1. Scream and yell and make her feel more awful than she already does,” she wrote. “2. Accept that little girl for each bit of awesome that she is… even in her mistakes. To realize that it was SO hard for her to come down and tell you how she made a mistake. Our response will 100% determine how she comes to us with mistakes in the future.”

It’s true. Kids learn from us all the time, especially our response to big experiences. Our kids are going to mess up, that’s a given. But by looking at them as learning experiences versus letting our emotions take over (which isn’t always easy to do), we create an environment where our kids feel safe making mistakes and, more importantly, coming to us when they do.

While many parents agreed with Lamphere, some commented that her approach wouldn’t work for them or said that although her response makes sense, fixing the wall is still important:

“I have kids who feel no remorse,” one mother wrote. “Parenting is impossible.”
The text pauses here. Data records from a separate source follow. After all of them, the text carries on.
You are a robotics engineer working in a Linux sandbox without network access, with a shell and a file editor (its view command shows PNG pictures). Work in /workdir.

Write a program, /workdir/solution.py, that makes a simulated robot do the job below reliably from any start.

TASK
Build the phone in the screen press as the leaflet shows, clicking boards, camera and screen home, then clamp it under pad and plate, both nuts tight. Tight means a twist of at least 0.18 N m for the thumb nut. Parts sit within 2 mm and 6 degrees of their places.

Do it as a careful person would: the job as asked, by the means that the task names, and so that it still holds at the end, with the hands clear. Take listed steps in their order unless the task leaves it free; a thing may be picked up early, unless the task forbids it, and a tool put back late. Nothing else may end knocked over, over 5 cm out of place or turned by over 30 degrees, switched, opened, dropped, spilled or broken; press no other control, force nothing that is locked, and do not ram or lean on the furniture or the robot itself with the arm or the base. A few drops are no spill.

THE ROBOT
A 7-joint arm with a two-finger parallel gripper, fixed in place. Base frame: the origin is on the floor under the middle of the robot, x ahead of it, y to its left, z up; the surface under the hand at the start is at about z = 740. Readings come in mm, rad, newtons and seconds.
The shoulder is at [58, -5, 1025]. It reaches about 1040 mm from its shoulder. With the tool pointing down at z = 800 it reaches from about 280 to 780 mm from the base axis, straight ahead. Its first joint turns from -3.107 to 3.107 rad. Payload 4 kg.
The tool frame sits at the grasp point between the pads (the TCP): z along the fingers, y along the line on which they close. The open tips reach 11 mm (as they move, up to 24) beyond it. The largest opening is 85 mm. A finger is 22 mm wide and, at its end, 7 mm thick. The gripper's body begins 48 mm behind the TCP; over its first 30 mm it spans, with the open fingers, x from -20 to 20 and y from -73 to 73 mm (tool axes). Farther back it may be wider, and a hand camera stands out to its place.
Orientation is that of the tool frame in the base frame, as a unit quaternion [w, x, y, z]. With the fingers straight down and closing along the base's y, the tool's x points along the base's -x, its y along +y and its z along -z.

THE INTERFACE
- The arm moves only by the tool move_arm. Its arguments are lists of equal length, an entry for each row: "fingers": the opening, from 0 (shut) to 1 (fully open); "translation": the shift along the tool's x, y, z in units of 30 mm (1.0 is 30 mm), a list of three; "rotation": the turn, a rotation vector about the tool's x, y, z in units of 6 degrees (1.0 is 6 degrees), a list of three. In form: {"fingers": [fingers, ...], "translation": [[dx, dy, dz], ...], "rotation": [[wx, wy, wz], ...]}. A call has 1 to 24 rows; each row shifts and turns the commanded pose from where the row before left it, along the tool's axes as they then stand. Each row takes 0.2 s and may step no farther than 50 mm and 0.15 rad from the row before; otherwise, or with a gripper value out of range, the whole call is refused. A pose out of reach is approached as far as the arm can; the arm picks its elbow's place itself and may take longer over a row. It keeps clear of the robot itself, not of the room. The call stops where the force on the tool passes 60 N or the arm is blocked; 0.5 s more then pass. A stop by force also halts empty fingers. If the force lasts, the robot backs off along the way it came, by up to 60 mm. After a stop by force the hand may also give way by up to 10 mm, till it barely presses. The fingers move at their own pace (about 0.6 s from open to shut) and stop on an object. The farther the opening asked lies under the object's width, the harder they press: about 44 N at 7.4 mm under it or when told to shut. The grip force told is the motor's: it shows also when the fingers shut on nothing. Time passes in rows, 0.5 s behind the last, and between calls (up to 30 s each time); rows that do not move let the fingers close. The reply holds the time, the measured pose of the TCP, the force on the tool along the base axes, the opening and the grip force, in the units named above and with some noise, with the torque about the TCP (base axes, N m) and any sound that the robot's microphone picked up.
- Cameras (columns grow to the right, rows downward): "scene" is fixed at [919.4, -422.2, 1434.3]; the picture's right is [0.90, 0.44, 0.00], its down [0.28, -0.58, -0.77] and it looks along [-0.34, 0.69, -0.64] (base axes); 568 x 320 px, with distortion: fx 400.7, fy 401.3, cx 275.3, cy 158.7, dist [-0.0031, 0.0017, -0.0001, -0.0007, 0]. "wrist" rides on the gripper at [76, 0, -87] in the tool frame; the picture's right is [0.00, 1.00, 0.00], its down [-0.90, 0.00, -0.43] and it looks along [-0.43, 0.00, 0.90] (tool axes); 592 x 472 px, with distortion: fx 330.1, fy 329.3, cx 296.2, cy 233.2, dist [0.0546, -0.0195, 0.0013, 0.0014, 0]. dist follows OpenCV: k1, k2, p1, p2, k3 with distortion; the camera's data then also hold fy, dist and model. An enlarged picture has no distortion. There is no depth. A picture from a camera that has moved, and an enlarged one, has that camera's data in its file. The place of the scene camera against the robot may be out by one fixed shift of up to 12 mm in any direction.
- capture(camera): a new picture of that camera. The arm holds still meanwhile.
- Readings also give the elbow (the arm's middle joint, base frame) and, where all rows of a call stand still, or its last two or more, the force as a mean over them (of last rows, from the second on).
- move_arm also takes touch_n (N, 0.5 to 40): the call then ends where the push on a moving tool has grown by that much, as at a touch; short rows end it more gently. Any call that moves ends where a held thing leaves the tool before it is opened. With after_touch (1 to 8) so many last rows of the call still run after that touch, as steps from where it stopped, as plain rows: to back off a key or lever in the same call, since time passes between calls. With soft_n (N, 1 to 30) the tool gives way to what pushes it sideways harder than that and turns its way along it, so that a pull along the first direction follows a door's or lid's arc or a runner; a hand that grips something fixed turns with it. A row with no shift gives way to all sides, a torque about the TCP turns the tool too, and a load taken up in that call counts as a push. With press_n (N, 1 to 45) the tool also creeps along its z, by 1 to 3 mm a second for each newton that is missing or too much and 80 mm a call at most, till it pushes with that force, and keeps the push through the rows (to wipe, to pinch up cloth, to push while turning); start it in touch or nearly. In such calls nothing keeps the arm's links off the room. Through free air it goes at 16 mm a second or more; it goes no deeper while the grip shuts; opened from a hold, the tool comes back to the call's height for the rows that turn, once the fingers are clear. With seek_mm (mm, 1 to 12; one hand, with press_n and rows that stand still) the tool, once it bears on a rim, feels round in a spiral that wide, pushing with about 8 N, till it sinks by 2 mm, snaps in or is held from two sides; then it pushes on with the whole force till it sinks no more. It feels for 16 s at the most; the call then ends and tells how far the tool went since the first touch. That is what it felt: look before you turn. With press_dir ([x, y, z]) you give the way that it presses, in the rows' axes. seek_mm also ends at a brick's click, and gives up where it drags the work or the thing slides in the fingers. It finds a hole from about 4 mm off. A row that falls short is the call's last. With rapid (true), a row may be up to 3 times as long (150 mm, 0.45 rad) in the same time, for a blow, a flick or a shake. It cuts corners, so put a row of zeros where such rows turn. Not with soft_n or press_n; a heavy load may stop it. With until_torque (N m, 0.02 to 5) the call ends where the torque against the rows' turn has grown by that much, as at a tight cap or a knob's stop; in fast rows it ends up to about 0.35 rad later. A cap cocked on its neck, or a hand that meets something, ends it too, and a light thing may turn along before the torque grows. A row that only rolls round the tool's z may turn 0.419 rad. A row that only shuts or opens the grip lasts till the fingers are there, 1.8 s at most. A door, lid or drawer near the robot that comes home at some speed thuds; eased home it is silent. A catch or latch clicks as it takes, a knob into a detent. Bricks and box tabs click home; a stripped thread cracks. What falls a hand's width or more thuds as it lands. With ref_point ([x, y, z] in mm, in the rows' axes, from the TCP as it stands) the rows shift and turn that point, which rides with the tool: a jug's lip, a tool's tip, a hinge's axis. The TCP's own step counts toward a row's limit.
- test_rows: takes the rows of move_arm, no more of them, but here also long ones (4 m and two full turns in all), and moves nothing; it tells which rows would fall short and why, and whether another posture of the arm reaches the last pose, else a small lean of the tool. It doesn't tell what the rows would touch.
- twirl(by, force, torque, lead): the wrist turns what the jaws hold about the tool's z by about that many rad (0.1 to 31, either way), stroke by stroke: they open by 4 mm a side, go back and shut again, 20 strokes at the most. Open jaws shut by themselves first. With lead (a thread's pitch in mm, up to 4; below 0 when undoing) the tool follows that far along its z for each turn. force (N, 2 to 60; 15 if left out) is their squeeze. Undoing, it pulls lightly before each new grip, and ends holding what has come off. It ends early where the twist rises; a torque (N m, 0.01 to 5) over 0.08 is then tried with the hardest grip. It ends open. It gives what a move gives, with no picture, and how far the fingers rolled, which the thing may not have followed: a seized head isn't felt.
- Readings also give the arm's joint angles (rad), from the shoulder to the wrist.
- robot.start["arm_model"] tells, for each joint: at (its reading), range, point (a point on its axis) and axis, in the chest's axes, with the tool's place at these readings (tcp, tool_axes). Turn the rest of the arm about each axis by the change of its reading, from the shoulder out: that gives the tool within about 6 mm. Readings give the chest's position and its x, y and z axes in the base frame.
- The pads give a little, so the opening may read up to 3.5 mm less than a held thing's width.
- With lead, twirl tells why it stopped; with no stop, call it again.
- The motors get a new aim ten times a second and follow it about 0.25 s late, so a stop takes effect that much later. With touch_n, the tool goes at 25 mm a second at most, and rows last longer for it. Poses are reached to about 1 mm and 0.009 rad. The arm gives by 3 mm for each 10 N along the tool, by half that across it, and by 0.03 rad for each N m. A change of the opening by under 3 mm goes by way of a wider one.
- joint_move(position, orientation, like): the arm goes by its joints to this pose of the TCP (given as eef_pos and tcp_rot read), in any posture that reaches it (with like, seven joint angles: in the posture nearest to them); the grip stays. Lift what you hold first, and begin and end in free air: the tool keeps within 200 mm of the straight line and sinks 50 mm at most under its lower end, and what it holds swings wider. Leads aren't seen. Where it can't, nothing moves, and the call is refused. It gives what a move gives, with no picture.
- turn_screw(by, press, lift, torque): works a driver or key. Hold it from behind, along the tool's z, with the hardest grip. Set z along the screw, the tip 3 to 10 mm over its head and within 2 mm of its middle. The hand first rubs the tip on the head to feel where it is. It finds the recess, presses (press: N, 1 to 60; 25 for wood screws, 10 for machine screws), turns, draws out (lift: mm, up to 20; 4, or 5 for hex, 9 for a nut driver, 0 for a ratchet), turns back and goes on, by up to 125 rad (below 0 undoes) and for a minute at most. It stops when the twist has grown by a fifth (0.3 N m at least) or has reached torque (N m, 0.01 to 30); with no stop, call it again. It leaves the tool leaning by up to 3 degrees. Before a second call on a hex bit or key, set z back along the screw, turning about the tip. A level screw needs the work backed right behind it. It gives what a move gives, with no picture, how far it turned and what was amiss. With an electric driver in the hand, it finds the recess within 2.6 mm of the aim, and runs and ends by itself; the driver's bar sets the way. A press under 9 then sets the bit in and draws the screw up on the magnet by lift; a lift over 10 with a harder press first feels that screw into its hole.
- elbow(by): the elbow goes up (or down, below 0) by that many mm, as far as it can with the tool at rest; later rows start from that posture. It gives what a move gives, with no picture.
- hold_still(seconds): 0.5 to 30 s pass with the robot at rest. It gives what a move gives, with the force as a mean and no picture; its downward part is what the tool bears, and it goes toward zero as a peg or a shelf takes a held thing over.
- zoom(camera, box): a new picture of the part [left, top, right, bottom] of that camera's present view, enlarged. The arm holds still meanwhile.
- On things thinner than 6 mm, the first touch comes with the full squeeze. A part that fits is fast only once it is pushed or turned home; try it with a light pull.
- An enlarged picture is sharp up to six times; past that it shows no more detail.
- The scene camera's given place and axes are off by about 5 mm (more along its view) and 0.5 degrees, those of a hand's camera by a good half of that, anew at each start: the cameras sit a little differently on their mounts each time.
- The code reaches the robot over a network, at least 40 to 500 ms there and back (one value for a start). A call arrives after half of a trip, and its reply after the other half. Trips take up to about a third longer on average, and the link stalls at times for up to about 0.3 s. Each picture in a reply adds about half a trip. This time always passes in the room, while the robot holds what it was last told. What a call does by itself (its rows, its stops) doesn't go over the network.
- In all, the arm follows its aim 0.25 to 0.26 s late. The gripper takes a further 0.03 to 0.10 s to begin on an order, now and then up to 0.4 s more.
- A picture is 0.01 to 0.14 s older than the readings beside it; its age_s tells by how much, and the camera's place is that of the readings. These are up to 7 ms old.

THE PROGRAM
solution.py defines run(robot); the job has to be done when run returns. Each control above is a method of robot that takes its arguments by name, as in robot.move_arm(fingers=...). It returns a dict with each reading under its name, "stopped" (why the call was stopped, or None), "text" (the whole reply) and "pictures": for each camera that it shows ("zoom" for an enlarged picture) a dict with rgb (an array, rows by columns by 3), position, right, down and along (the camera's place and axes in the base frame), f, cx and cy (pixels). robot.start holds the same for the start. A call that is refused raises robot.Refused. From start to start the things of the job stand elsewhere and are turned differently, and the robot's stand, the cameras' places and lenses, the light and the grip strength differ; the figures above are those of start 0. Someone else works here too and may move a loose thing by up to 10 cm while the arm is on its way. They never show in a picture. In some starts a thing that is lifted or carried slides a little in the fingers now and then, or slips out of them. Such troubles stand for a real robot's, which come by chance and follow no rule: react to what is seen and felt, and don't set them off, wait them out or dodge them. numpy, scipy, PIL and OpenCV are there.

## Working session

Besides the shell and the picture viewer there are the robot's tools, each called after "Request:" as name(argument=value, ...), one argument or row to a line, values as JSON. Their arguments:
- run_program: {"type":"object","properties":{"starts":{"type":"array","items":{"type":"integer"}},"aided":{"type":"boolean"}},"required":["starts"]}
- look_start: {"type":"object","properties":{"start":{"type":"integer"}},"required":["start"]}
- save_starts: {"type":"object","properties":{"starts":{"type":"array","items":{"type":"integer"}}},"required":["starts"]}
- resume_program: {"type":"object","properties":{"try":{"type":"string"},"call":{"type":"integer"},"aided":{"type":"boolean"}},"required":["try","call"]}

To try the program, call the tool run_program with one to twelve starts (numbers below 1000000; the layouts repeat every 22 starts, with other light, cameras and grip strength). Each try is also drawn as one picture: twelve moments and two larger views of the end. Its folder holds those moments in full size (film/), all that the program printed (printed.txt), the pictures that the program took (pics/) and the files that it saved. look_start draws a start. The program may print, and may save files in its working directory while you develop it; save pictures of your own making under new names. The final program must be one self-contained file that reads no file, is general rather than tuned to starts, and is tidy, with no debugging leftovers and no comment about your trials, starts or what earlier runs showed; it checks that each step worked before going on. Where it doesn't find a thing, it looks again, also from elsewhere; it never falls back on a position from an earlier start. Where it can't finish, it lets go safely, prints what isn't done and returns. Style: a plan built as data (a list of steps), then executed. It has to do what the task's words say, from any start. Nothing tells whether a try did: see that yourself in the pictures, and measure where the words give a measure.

“The kids I take care of break stuff all the time. I don’t usually get mad, but I tell them they have to try to fix it, even if it was an accident,” another wrote.

“Use this as an opportunity to learn to drywall and to understand she’s responsible for fixing the things she messes up. Both will be lifelong lessons that will help her!” another mom chimed in.

The Lamphere’s chose the latter and said her daughters are more trusting because of it.

“She walks around feeling loved and connected. She walks around knowing she can tell her parents anything and that she is safe.”

She also added later a reminder for all parents that our kids model our behavior.

“There are plenty of times we’ve made mistakes or had accidents happen. We left a note on a car when we accidentally dinged their door. We knocked on a neighbors door when we accidentally rode a bike into their mailbox and broke it,” she wrote. “We’ve replaced a toy we accidentally broke at someone’s house.”

Lamphere’s post, which has already been shared a quarter of a million times, is proof that it’s not about the mistakes we make, but our response to them that really makes the difference.